It is, and eldee didn’t mean that. They meant that you tried to insert an entire 10-element Vector{Int}
as 1 element of another Vector{Int}
, which is not possible because Vector{Int}
can only have elements of Int
. You would need a Vector{Vector{Int}}
to do that exact thing, though there are likely better ways to cache each sequence of integers for each line of text, depending on how file.txt is structured.
There is no separate 1
and 0
there, it really is 10
fitting in one element (we don’t call it cell, but that’s what it is). If you’re wondering why 10
is 2 characters taking twice the space of the smaller integers, it’s just the monospaced printout. A character has nothing to do with the size of the element, and monospacing will never squeeze multiple characters into the space of one.
mbauman is talking about types, specifically concrete types that can have instances.

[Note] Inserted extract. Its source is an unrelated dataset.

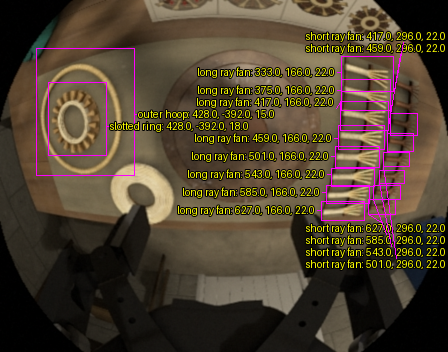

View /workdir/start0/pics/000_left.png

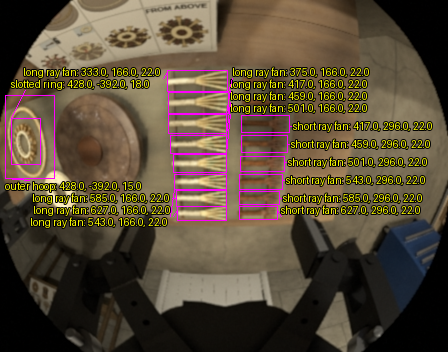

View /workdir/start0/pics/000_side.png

For example, "hello"
and "world"
are instances of the concrete type String
. For this question, we need to consider 2 purposes of a concrete type:
-
The computer doesn’t directly store the instances
"hello"
,7
, or3.14
. There are physical media storing binary data, which we can call 1s and 0s. A concrete type specifies how a segment or multiple segments of binary data represents instances, and users usually don’t need to care about the specifics. -
A type helps specify what functions/methods can work on its instances. Users do have to know what types can do, and convert between types to do what they want.
As mbauman said, the String
type can represent integers, and its binary data and thus the integer can get as large as your memory allows. The problem is it is not a type suited for arithmetic, so there aren’t methods implemented for it, e.g. "1" + "1"
will fail. There are however many numeric types like Int8
, Int16
, Int32
, Int64
, etc that do support arithmetic, and parse
can be used to convert String
s to them, as demonstrated earlier. Numeric types also often have fixed sizes of binary data, so they can support the function typemax
, which tells you a type’s maximum representable value:
julia> typemax(Int64)
9223372036854775807
If your array’s element type happens to be one of these types, you can extract it with eltype
and pass it to typemax
:
julia> typemax(eltype(fill(0, 10)))
9223372036854775807
Note that Int
(and UInt
) isn’t the same data type everywhere; it aliases Int32
on 32-bit systems but Int64
on 64-bit systems, because of the differences of how they work. As a user, you don’t have to care about all the details, but you should use Int
for array dimensions/indexing and recognize that the parser will treat integers in text as Int
(so validate and convert values if you need). You can find out which system via Julia by evaluating Int
in the REPL and seeing the printout, or Sys.WORD_SIZE
encodes it directly.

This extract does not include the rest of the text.